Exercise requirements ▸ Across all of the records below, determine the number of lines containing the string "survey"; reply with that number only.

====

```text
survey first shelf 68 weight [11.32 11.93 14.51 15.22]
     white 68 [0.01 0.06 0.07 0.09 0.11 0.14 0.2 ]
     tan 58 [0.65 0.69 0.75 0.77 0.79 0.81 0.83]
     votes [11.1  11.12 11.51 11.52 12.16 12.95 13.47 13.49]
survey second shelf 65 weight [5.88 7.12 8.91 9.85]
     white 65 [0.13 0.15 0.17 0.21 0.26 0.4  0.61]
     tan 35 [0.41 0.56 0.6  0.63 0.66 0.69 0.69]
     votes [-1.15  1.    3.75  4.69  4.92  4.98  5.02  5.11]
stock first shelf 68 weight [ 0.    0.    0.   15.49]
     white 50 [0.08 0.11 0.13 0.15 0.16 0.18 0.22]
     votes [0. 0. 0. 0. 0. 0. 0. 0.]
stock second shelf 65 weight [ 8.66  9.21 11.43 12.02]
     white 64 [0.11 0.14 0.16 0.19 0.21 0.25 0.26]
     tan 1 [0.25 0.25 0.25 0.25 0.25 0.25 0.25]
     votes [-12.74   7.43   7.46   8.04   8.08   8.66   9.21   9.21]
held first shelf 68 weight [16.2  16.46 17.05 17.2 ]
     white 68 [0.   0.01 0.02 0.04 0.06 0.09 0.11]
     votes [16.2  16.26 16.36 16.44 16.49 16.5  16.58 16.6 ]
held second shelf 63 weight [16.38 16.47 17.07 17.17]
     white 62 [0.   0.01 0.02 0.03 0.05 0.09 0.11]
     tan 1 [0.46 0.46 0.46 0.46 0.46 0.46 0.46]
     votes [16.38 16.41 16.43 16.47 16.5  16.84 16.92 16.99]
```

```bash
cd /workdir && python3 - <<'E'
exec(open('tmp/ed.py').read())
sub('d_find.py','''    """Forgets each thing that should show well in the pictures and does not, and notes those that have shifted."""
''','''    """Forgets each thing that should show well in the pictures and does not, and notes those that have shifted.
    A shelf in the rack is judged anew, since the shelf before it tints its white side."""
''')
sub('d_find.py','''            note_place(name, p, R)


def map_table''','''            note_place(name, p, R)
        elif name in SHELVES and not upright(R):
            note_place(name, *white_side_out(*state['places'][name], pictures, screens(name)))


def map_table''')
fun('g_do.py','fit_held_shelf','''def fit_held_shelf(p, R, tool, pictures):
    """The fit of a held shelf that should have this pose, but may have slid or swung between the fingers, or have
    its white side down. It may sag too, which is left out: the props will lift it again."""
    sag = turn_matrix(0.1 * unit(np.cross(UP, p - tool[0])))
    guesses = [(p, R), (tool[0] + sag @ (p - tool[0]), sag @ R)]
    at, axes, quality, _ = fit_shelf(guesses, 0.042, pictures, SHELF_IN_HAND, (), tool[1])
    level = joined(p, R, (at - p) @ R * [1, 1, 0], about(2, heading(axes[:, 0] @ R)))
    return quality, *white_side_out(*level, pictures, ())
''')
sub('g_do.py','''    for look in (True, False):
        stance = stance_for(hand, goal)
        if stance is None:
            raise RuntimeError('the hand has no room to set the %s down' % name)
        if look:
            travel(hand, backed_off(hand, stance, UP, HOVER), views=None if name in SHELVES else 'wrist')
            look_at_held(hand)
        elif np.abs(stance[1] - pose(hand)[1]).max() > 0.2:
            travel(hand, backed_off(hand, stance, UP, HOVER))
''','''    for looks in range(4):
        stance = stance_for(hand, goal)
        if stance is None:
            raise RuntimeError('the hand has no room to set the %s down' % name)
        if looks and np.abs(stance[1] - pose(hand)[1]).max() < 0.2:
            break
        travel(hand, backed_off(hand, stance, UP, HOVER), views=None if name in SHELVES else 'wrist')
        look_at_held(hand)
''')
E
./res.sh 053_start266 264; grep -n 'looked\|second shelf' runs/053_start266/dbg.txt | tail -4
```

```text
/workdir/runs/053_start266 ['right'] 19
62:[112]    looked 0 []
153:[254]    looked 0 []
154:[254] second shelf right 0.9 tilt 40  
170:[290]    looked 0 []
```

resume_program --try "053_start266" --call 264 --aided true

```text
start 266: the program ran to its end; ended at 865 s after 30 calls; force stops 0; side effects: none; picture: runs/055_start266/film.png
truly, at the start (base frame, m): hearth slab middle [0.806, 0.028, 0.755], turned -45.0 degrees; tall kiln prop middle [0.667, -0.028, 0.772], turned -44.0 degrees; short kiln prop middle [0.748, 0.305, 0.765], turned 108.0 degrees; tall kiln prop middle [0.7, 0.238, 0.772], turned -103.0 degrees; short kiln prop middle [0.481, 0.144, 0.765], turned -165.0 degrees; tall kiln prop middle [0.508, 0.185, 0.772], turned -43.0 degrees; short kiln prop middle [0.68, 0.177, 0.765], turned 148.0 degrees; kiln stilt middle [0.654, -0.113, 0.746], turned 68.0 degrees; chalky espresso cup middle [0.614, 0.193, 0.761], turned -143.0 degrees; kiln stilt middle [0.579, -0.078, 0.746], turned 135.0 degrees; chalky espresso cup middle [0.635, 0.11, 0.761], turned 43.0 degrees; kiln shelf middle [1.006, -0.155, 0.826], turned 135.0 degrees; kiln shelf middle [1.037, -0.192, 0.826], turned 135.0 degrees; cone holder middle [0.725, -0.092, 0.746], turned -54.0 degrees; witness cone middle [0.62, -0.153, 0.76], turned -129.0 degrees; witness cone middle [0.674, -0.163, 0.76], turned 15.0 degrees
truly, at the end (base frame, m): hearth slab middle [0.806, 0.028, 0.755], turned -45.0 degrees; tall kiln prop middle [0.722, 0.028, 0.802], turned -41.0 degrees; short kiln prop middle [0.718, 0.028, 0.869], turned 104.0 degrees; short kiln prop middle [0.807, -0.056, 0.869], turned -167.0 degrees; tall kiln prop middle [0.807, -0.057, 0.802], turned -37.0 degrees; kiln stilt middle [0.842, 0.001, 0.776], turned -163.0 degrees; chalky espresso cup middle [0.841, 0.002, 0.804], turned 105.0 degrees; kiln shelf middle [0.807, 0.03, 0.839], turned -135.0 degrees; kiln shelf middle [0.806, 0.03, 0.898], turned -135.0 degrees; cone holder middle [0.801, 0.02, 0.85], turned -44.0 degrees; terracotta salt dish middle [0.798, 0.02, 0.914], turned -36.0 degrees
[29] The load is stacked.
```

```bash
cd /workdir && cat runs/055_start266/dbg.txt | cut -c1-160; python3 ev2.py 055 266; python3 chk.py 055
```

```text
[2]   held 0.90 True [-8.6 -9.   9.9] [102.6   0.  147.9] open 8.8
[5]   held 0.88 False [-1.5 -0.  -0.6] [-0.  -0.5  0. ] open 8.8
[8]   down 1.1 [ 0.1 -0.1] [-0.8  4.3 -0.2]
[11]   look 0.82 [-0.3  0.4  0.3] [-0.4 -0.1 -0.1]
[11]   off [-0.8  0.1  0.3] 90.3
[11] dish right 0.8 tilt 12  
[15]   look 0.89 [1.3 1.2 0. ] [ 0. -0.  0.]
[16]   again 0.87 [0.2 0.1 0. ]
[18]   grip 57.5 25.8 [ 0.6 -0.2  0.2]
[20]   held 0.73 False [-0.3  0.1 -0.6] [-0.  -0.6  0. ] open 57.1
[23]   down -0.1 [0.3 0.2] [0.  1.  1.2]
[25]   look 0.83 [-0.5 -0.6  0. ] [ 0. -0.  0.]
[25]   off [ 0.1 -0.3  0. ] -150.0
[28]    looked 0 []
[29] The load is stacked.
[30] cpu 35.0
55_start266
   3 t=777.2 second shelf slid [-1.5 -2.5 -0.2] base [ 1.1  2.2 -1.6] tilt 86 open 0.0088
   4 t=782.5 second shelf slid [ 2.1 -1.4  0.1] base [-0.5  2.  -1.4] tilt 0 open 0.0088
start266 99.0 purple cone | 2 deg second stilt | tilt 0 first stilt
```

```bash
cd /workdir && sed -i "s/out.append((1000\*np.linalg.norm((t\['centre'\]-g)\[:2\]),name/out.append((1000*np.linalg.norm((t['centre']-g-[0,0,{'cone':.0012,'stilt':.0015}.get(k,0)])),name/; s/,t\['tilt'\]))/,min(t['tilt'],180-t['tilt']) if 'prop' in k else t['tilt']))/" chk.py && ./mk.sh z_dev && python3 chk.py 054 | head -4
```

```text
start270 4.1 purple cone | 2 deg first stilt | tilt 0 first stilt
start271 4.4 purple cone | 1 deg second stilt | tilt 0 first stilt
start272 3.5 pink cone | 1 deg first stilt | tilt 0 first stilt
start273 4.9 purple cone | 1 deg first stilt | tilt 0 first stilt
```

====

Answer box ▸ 2